Somebody knelt next to Uraraka. She glanced up to meet the eyes of a vaguely-familiar medical hero that she couldn’t remember the name of, but who was nonetheless looking at her in concern. “Are you alright, Zero-Gravity?”
Uraraka felt herself nodding, but couldn’t force herself to maintain eye contact, even for cordiality. Her gaze wandered back to the far corner, before it was filled with two familiar faces coming in from the side, both Tsu and Momo looking as though they’d fist-fought a hurricane and given it a very black eye.
She tossed out routine assurances of her safety until their own satisfaction was reached, though Momo squinted a little longer than comfortable at the side of Uraraka’s face. It’s fine, she protested. I handled her just fine.
It wasn’t until Uraraka had risen shakily to her feet that her heel knocked against a small, half-crumbled rectangle left forgotten on the ground. She paused, before bending down to pick up the dust-mottled fragment of cherry-blast red sidewalk chalk.

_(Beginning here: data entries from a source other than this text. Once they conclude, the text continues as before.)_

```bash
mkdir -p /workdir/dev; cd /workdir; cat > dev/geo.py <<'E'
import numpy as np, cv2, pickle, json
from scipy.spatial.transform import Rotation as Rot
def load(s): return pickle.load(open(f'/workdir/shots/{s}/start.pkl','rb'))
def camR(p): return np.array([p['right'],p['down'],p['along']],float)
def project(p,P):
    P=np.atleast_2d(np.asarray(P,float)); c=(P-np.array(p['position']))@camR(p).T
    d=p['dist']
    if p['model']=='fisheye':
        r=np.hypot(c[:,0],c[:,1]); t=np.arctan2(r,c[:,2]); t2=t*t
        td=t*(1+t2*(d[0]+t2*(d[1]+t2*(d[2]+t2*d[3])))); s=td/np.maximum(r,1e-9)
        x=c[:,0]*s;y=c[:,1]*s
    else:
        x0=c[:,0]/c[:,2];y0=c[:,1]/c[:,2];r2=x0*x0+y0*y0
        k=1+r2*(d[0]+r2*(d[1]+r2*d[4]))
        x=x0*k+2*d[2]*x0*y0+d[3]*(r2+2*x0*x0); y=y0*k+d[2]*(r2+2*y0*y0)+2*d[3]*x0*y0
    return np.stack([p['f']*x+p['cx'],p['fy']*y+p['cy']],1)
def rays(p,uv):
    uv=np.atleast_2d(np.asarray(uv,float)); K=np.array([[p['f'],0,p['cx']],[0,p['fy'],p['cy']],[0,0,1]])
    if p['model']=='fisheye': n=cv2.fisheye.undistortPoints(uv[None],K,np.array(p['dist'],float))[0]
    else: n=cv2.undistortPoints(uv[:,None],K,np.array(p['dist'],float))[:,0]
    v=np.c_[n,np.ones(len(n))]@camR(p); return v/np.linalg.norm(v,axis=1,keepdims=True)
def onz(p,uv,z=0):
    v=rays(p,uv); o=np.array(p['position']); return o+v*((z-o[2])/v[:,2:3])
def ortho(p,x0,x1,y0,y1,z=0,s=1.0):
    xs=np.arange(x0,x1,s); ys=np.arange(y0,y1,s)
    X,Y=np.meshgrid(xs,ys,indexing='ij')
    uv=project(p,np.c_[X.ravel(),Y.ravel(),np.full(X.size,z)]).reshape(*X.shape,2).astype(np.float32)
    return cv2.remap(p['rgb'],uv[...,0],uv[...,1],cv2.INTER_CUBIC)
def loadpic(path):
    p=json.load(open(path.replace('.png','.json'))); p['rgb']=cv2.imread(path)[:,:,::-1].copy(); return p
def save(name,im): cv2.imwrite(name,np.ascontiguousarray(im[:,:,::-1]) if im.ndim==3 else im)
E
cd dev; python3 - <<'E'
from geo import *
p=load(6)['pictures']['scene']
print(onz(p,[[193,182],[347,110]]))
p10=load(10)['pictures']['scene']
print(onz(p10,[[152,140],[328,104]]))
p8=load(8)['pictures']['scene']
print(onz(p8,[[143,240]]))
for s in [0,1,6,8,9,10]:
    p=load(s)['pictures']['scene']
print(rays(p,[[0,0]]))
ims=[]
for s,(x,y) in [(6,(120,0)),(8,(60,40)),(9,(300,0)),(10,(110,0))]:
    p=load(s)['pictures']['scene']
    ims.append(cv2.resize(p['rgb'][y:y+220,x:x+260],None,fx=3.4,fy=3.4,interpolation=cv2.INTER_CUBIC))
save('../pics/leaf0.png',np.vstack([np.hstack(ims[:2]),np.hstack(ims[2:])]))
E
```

“They’ll get her for certain, ribbit,” Tsu was saying. “You did a great job stalling her. Mr. Aizawa will take care of the rest.”
The shouts of heroes had dimmed into the buzz of medics and police. Wherever the chase was going, it was far away from here.
Uraraka glanced down at the red chalk in her hand. Her palm was stained. Somehow, she didn’t think they were going to catch Toga Himiko.
And somehow, that didn’t sound as horrible as it should.